First, I worry about diminishing comity. Judges are people under those black robes. Among human beings, sharp professional disagreements transform easily into personal animosity, which can reinforce the underlying professional disagreements. Last month, for example, the LA Times ran a story focused on personal snipes by anonymous senior CA9 judges against Trump appointees. Along these lines, I worry about spiraling polarization and its effects.
More concretely, I fear that chance is playing far too great a role in the CA9’s jurisprudence. If you’re an immigrant facing deportation within the Ninth Circuit, then the lottery to select your three-judge panel (randomly) is too crucial to your fate. Put differently, it’s too easy to predict how these cases will turn out, based on the luck of the draw.
To be sure, a panel’s composition is important to the outcome of any case in any circuit court. But CA9 is different. Its ideological poles are further apart, and its geography ensures an unending stream of high-profile cases over Trump’s immigration policies. In this manner, the Ninth Circuit stands out (in a bad way).
A properly functioning court might mitigate these problems by ironing out inconsistencies through en banc rehearings. But the numbers game is mucking up this mechanism, too. According to the LA Times (based on interviews with judges), “Democratic appointees are likely to be more reluctant to ask for 11-judge panels to review conservative decisions because the larger en banc panels, chosen randomly, might be dominated by Republicans.”
Above, I discussed how Judge Callahan’s dissent to a denial of an en banc rehearing in Ming Dai was joined by nineactive judges. It seems patently obvious that en banc review is warranted whenever 10 judges on a circuit court want to rehear a case—after all, they’re only about 13 judges on the average bench! And yet, in Ming Dai, the Democrat-appointed judges were afraid of their *odds* to seat a favorable en banc panel. So they used their brute majority to preclude further review. This cannot be how the system is supposed to work.
What can be done about it?
At the margins, I can think of smallish remedies. For example, CA9 might change its rules so that motions and merits panels remain consistent through a single case. The idea is to allow less space for unproductive disagreement.
To similar ends, the court might turn down the temperature by regulating opinions dissenting to the denial of an en bancrehearing. Here, it bears noting that such opinions are far less common in other courts. Again, the idea would be to provide fewer chances for discord.
Perhaps Trump will lose in 2020, which would reduce the flow of high-profile immigration controversies being piped into the Ninth Circuit and thereby alleviate the tension on the court.
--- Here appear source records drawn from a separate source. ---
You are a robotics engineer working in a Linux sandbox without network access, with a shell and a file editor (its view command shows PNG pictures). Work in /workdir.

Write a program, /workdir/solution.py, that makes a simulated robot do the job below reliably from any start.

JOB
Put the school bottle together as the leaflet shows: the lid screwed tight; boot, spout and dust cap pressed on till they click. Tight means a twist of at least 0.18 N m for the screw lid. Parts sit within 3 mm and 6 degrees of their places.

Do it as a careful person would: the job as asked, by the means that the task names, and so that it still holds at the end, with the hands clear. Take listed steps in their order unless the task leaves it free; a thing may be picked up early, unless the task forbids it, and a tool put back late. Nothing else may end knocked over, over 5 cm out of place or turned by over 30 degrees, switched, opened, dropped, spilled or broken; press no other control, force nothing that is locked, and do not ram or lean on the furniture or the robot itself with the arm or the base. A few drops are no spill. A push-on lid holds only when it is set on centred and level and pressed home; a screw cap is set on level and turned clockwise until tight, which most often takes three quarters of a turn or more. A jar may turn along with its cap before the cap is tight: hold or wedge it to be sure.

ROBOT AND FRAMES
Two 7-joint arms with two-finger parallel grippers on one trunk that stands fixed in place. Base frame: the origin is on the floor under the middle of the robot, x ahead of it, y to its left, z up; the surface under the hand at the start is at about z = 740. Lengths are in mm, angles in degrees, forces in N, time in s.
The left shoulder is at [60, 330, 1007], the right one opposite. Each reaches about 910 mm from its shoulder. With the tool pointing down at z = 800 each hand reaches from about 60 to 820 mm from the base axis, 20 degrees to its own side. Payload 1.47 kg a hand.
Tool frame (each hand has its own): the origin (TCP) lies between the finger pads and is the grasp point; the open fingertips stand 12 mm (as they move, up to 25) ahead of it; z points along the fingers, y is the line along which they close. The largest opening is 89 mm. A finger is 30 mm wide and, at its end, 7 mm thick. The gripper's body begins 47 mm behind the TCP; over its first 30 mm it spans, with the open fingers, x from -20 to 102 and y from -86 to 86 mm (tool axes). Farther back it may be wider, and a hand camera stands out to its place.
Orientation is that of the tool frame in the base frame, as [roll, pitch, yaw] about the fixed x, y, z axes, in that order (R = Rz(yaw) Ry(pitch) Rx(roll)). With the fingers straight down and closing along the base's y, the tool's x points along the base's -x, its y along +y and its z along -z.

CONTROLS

If, however, Trump gets reelected, then I’m not sure the situation won’t become untenable. In such a circumstance, I fear two mini courts could become entrenched within CA9. Were this to occur, then the case for breaking up the court would become very powerful indeed.
Bold Clerical Error
On March 23rd, a three-judge panel sua sponte invoked the All Writs Act and ordered a detained immigrant released due to the threat of COVID-19 at an immigration detention center. The order was published, which would render it precedential. Of course, such a precedential decision would have a huge impact on immigration policy. It was, therefore, a bit strange that the order was so short and cursory.
Well, the mystery was quickly put to rest. The next day, the court de-published the order. The panel explained that there had been a “clerical error.”